Nell Minow, who advises institutional investors on corporate governance issues at ValueEdge Advisors, said Engine No. 1 primed boards to be more alert and responsive out of fear of losing control. 

“After we spent a lot of money on our first proxy contest, and took out a full-page ad in the Wall Street Journal for a quarter million dollars, we never had to do that again,” she said, referring to an aggressive campaign she waged against the Sears, Roebuck and Co. board in 1991. “Because people knew we would do that if we had to.” 

Engine No. 1 succeeded under a set of unique conditions. First, the firm was started by a former hedge fund manager who used his personal wealth to finance a fight with around a $13 million price tag, according to the fund. It also made a strong case for board change, arguing that the oil giant had lower shareholder yields than competitors and mounting debt and spending that jeopardized its dividend. Exxon was also losing money, and Engine No. 1 argued its resistance to transitioning to a low-carbon future would lead to more losses in the future.

“Exxon was unique in its own way,’’ said Eleazer “Ele’’ Klein, a lawyer who represented Engine No. 1 in its campaign. “It wasn't responsive to its shareholders’ frustrations.’’

Investors don’t often reject director candidates. So far this year, less than 0.5% of the 15,000 board members in the Russell 3000 failed to get at least 50% of the vote in an uncontested election, where seats are assigned based on vote totals.  The three Exxon directors were the only ones ousted this year in a contested election, where board candidates have to receive a majority of votes, according to Bloomberg Intelligence data through June 29. 

Pressuring companies to switch up their board, rather than a full-on takeover, may be a more realistic approach. Arjuna Capital, which has had success getting major technology and finance firms to release pay gap statistics, now has proposals at Facebook, Alphabet Inc.’s Google and Twitter to add civil rights experts as directors. “It’s a different existential crisis than Exxon is facing,” Natasha Lamb, a managing partner at Arjuna, said. “But it’s a business imperative.” 

Alphabet said in its proxy statement that its current board is sufficiently qualified to provide civil rights oversight. Facebook declined to comment but pointed to a website outlining the company's efforts to address hate speech on its platforms. Twitter declined to comment.  

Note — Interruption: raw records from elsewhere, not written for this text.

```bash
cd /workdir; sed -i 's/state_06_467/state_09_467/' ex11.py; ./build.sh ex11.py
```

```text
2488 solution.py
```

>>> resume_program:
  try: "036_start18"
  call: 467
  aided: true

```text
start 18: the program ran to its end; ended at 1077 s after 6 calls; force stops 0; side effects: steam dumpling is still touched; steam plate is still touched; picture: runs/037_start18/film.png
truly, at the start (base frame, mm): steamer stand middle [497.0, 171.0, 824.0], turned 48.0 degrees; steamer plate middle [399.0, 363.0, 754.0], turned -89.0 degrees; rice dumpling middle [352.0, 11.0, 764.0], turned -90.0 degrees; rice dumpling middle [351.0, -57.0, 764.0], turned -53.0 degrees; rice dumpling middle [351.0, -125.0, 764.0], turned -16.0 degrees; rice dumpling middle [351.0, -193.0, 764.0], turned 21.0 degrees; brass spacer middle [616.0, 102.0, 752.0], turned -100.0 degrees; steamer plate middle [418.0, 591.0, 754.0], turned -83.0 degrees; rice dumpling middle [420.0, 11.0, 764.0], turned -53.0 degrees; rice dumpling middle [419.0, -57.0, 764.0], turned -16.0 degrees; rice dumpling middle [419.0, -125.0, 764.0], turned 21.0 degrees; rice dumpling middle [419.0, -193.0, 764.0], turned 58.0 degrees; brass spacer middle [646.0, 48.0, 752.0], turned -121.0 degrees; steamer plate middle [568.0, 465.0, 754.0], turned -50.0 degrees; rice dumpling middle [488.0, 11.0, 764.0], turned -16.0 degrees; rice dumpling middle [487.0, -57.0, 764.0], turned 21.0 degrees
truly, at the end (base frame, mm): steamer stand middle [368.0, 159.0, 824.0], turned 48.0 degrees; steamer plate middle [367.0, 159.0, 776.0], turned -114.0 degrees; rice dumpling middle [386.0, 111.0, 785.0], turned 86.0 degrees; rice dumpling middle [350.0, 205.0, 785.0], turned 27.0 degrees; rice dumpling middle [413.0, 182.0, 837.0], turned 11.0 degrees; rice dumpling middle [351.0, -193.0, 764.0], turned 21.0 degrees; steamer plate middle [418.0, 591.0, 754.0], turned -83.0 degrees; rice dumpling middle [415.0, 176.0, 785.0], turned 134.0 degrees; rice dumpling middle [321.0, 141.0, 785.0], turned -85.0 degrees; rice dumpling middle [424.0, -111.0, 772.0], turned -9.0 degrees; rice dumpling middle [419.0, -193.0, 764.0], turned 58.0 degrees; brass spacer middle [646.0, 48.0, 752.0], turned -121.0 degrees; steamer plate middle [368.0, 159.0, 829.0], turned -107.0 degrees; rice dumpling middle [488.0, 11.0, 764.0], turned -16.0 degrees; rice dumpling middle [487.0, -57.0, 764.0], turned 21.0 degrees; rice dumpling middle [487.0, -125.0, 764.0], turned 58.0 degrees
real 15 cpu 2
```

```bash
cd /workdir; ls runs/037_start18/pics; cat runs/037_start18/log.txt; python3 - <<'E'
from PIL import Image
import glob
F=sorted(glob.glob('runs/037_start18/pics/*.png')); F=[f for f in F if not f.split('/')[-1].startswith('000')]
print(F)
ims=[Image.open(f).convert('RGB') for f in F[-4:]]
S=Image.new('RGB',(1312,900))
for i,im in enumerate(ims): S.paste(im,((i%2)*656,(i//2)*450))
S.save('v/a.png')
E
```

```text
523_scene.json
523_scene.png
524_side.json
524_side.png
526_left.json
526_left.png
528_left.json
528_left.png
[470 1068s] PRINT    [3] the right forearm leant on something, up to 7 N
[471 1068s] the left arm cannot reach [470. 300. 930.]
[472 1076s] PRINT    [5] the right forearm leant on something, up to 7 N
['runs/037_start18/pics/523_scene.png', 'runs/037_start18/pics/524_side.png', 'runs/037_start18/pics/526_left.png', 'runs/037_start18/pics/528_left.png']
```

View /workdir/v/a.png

Activists have made progress making alternative directors more palatable to big investors, said Rusty O’Kelley, an executive recruiter at Russell Reynolds. Five years ago, the typical slate would have included members of the fund or their close associates, he said. Now the groups work with executive recruiters to establish networks of board-ready candidates.

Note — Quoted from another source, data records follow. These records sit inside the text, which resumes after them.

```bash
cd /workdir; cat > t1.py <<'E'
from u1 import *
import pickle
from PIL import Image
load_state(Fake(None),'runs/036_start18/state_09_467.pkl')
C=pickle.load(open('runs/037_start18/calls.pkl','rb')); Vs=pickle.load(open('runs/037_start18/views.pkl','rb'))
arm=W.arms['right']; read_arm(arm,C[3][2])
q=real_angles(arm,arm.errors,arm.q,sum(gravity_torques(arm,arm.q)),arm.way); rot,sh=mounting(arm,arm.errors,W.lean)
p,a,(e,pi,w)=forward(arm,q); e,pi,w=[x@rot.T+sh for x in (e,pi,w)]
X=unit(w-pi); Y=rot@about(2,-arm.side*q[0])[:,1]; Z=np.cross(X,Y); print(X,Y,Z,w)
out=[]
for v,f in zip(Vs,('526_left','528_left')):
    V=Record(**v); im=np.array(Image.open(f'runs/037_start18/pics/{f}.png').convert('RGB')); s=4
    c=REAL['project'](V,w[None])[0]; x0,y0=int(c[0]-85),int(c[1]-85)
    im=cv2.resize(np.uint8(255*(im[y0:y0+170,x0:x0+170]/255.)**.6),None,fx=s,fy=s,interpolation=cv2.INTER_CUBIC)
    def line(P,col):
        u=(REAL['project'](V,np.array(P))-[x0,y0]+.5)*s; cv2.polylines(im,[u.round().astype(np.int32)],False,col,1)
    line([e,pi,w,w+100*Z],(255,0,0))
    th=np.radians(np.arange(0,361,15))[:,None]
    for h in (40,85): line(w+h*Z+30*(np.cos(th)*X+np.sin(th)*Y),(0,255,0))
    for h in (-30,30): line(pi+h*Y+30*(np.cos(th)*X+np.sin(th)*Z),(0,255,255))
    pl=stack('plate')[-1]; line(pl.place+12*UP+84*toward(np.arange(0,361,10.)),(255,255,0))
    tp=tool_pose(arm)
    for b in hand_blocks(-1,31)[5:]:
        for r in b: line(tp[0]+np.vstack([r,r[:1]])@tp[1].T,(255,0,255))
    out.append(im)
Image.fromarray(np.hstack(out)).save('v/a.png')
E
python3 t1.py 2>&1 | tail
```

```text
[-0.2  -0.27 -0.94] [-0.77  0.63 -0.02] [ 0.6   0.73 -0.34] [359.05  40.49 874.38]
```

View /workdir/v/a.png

“They are much more likely to have a slate of people who have industry relevance, who represent gender and ethnic diversity and look and feel more credible,” O’Kelley said. “It’s designed to gain support from BlackRock, Vanguard and State Street.”

Activist investors have already this year submitted a record number of proposals aimed at improving diversity and equality in corporate America. Even though many of them failed, support averaged 32%, well above the average 24.2% over the previous five years,  according to data from Bloomberg Intelligence. Companies often engage with activists if their proposals get at least 30% of the vote, though they’re under no obligation to do so in most cases. 

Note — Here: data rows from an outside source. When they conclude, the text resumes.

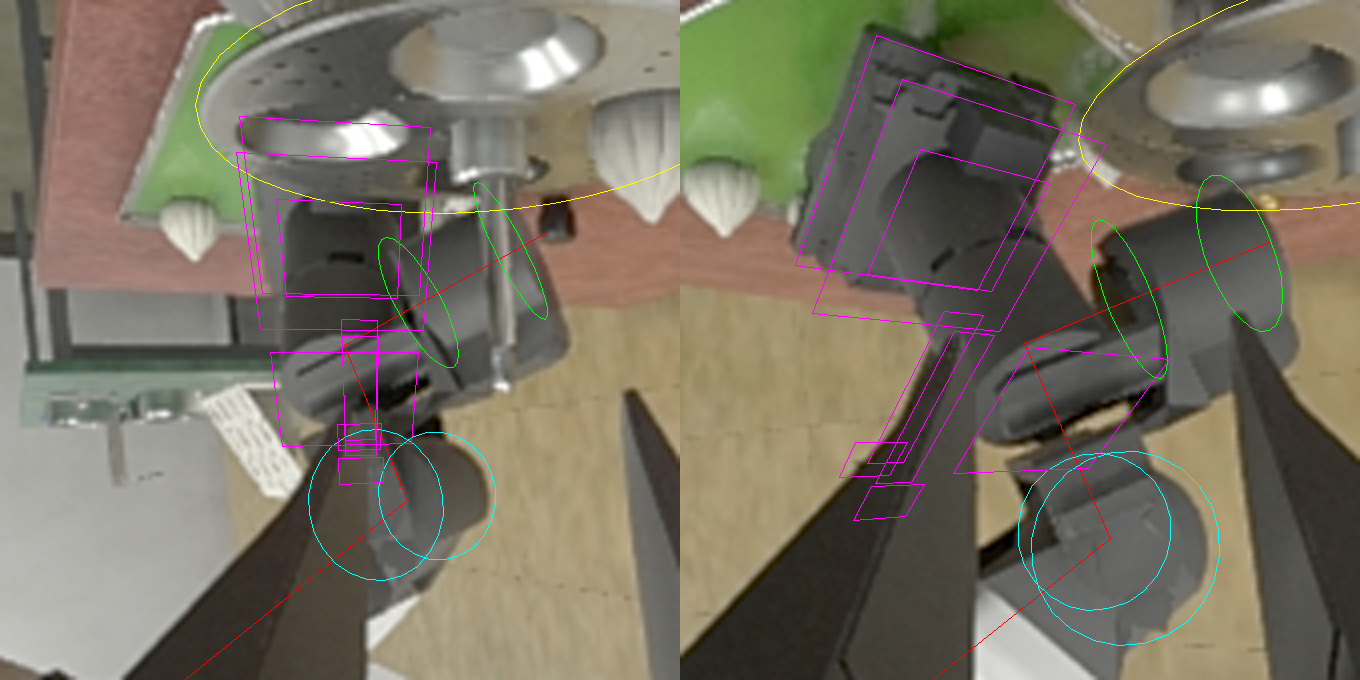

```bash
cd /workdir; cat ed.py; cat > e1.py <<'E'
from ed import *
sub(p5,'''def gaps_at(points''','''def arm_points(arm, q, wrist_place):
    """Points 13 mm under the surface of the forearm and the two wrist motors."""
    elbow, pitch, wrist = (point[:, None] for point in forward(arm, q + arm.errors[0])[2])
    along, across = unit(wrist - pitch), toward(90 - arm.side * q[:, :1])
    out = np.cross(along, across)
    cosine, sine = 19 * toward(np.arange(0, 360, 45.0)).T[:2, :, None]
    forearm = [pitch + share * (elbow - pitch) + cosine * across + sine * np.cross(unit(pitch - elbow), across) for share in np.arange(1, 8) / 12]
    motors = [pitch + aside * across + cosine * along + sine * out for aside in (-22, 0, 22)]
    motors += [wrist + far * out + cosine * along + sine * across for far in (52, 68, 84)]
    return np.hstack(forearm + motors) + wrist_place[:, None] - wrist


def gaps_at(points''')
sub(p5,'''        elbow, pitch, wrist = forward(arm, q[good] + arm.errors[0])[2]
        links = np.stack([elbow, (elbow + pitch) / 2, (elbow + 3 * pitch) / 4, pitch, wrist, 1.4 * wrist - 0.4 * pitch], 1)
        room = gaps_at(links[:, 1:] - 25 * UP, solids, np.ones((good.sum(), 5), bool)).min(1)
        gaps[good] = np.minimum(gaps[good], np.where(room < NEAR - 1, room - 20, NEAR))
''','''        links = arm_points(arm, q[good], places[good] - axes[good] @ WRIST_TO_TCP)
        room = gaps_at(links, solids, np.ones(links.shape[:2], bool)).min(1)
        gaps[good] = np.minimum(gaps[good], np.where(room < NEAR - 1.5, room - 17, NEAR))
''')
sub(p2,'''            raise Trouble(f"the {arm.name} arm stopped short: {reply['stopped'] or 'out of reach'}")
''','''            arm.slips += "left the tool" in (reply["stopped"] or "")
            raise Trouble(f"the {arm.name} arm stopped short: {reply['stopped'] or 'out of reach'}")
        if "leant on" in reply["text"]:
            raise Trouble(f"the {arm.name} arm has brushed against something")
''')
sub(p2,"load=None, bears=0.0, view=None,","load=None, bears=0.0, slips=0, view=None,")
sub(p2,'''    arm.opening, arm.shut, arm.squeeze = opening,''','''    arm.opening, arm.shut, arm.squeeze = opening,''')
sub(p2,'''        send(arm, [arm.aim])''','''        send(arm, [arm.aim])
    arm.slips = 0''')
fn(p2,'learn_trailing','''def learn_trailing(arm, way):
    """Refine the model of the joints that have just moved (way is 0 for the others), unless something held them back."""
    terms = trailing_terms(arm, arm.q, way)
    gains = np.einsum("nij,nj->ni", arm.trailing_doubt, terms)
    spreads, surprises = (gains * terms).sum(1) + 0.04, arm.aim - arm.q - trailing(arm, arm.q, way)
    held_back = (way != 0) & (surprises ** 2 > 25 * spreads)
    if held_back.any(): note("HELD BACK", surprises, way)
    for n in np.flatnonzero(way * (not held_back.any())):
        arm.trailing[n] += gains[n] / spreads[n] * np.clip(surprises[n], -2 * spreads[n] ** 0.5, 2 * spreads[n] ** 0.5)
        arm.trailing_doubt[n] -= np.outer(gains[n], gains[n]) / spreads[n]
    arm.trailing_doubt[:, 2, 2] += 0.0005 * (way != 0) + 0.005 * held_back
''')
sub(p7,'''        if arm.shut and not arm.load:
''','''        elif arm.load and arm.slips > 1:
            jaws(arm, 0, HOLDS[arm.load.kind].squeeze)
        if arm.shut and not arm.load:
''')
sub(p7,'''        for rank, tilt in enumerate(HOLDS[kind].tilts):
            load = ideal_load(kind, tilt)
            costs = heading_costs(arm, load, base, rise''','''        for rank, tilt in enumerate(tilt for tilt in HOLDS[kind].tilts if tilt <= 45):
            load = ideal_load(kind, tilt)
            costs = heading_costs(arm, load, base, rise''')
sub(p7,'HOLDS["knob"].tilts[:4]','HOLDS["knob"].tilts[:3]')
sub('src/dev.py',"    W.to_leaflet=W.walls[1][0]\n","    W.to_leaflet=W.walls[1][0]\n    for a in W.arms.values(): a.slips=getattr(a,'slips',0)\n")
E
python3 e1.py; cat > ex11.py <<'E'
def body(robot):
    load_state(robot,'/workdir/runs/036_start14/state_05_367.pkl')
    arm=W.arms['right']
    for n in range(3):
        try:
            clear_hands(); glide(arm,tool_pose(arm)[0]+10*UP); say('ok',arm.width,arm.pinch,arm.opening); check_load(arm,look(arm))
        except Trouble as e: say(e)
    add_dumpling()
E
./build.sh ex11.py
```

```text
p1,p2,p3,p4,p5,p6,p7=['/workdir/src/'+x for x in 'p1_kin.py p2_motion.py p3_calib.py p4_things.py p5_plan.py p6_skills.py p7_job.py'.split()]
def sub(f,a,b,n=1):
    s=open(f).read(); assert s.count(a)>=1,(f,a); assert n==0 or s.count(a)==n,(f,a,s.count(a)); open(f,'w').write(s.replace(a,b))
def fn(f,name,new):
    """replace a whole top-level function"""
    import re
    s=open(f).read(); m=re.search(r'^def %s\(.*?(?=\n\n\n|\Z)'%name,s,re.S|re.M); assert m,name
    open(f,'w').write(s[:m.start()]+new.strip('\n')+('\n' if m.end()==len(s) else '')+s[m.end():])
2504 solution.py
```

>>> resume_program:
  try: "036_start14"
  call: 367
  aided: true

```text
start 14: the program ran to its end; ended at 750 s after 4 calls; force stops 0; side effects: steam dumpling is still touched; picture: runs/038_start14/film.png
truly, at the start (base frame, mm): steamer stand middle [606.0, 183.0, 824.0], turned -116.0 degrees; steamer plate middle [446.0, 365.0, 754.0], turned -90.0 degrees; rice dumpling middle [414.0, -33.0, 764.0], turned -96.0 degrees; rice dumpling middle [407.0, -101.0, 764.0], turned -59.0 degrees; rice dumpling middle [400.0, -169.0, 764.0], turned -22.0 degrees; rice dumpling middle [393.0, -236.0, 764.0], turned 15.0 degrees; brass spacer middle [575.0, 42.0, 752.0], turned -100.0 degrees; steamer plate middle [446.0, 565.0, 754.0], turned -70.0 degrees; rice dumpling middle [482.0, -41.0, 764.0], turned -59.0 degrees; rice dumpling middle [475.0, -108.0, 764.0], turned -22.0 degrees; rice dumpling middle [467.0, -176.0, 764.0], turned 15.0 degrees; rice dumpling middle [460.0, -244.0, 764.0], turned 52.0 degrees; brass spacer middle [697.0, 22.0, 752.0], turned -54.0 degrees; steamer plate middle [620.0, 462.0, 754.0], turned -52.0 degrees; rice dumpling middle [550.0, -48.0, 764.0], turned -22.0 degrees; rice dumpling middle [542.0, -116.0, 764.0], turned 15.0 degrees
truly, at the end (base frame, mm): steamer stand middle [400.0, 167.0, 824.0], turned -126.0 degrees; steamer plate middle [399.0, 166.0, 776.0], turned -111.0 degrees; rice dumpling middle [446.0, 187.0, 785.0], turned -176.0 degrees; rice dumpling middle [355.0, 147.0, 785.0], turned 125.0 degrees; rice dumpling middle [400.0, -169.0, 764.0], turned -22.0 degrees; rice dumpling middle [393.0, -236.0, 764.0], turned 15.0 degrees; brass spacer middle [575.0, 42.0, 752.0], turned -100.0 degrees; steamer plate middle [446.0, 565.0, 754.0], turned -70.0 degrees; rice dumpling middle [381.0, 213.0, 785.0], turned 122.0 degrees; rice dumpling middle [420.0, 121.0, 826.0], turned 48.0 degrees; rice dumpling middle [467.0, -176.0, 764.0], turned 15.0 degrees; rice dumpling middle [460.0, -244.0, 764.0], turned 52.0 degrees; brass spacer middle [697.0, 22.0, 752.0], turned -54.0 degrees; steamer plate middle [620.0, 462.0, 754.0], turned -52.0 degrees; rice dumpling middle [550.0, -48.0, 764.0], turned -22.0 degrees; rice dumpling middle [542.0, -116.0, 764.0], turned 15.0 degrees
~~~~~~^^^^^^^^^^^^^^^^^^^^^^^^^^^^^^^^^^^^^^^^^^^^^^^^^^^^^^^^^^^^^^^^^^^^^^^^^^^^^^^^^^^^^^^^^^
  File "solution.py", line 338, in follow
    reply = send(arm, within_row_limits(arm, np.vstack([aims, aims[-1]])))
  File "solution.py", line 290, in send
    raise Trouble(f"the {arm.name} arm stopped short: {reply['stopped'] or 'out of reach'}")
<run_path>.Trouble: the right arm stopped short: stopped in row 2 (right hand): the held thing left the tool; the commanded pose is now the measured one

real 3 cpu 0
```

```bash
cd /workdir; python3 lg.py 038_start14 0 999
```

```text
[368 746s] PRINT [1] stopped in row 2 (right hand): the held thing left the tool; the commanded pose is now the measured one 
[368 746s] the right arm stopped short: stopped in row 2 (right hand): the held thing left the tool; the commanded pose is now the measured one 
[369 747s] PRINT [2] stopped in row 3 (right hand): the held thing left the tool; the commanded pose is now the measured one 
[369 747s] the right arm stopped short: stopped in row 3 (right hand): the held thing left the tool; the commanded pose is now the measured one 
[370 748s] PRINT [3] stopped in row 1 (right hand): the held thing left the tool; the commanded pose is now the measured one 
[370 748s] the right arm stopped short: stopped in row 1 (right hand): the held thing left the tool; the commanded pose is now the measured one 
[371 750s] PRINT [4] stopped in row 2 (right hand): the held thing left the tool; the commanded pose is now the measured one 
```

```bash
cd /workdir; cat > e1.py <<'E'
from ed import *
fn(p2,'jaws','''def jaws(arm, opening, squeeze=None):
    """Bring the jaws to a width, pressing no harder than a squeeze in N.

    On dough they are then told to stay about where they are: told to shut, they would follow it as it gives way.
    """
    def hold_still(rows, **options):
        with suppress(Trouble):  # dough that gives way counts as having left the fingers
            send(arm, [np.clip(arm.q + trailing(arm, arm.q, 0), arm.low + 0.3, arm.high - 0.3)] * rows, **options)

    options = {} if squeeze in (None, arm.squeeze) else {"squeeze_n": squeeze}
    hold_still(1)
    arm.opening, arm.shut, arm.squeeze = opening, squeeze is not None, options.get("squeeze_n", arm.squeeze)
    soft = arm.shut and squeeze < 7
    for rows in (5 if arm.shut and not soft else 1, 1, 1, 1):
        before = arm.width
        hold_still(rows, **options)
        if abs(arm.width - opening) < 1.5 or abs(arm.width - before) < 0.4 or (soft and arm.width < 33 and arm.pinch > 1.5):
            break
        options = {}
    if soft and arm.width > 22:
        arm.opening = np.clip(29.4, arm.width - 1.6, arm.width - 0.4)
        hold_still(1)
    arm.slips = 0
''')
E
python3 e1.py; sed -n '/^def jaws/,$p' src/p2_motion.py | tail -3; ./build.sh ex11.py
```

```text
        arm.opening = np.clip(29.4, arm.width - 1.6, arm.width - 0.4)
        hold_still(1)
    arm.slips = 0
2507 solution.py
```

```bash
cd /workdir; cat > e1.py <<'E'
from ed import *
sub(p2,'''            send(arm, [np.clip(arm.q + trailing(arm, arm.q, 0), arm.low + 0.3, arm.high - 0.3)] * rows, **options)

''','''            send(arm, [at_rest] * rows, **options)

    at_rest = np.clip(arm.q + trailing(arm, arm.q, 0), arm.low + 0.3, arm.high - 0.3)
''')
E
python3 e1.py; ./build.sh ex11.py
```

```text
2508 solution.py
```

Some of their biggest targets, however, like Facebook and Alphabet are somewhat insulated from these kinds of campaigns because of their dual-class share structures. Facebook Chief Executive Officer Mark Zuckerberg, for example, has majority control of the social network even though he owns less than 15% of outstanding shares.  

Still, some boards are being proactive. A survey this spring by recruiter Spencer Stuart of 77 committee chairs on S&P 500 boards found that expanding or enhancing ESG initiatives is their number one priority over the next three years.